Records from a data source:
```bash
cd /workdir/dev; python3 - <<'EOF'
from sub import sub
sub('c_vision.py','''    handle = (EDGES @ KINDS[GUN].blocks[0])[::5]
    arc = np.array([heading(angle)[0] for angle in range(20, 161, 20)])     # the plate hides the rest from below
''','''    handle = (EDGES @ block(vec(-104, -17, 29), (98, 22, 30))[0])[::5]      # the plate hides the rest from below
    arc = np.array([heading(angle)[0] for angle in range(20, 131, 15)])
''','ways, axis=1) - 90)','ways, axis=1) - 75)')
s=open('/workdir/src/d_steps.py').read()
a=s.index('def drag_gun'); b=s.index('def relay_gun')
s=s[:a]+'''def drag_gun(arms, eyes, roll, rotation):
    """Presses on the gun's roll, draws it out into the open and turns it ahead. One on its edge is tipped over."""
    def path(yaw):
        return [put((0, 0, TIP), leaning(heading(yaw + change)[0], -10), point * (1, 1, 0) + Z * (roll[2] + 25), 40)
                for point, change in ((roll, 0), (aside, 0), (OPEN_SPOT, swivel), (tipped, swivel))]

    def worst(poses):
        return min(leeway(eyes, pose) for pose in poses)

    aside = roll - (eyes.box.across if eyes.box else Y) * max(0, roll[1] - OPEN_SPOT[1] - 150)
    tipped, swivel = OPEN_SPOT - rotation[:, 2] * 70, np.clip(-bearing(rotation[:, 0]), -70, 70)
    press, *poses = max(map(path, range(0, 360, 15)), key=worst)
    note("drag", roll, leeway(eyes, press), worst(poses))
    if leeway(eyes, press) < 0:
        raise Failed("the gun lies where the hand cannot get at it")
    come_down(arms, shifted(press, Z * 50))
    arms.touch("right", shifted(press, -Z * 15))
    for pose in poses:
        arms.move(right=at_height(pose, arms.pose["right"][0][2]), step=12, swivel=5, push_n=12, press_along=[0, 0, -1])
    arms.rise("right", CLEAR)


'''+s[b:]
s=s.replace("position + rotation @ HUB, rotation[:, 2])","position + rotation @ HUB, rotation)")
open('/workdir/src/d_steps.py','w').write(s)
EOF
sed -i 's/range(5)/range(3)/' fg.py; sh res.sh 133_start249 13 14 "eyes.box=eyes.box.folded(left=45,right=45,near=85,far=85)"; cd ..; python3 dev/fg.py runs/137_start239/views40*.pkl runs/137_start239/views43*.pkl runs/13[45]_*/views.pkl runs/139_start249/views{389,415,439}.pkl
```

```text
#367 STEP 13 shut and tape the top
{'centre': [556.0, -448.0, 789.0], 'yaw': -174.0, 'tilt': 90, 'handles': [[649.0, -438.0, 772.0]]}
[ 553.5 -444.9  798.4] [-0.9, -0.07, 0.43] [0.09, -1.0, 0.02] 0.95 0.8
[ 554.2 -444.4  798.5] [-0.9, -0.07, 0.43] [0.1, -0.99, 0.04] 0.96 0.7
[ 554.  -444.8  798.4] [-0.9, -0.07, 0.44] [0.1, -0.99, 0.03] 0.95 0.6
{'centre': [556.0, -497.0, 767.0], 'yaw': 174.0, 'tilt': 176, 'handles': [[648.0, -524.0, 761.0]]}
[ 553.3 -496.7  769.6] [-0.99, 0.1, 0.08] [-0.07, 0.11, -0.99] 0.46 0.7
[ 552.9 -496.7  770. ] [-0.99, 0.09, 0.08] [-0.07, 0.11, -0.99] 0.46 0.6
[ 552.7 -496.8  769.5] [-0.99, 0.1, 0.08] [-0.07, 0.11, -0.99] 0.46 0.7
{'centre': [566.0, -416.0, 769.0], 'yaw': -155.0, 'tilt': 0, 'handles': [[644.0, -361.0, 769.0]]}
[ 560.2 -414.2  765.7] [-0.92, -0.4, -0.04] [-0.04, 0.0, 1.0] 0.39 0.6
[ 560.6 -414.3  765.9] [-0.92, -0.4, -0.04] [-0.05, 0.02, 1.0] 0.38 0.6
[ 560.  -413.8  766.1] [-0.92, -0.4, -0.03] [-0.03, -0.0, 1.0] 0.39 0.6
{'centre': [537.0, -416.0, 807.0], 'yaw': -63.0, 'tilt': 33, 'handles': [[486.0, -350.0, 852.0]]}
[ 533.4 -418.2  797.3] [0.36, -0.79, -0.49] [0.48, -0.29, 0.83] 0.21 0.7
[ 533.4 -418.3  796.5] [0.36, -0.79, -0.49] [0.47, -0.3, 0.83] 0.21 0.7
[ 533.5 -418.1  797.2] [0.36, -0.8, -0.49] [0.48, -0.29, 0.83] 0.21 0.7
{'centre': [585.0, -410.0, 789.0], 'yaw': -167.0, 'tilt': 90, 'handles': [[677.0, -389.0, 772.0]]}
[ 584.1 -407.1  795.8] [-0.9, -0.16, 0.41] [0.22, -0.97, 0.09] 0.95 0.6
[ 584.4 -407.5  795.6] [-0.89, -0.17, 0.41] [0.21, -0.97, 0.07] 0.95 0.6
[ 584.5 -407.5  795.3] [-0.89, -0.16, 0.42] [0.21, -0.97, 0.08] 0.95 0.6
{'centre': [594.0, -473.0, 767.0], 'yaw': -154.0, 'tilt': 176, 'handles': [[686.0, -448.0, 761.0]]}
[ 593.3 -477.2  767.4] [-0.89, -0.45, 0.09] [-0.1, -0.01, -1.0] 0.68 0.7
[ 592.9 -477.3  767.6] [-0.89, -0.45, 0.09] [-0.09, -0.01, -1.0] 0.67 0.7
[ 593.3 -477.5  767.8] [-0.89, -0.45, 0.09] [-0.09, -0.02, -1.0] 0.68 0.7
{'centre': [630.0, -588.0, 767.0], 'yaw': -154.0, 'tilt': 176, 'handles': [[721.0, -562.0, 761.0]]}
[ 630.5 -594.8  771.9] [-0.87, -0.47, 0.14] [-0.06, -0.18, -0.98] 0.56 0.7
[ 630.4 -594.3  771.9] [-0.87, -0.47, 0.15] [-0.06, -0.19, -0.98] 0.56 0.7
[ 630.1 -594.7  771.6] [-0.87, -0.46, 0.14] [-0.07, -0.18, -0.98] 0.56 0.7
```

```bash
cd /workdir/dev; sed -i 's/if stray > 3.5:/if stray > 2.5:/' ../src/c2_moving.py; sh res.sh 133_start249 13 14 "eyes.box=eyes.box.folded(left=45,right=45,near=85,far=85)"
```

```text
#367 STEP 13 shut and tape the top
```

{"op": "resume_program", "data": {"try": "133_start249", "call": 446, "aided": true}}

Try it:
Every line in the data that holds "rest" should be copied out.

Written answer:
    arc = np.array([heading(angle)[0] for angle in range(20, 161, 20)])     # the plate hides the rest from below
''','''    handle = (EDGES @ block(vec(-104, -17, 29), (98, 22, 30))[0])[::5]      # the plate hides the rest from below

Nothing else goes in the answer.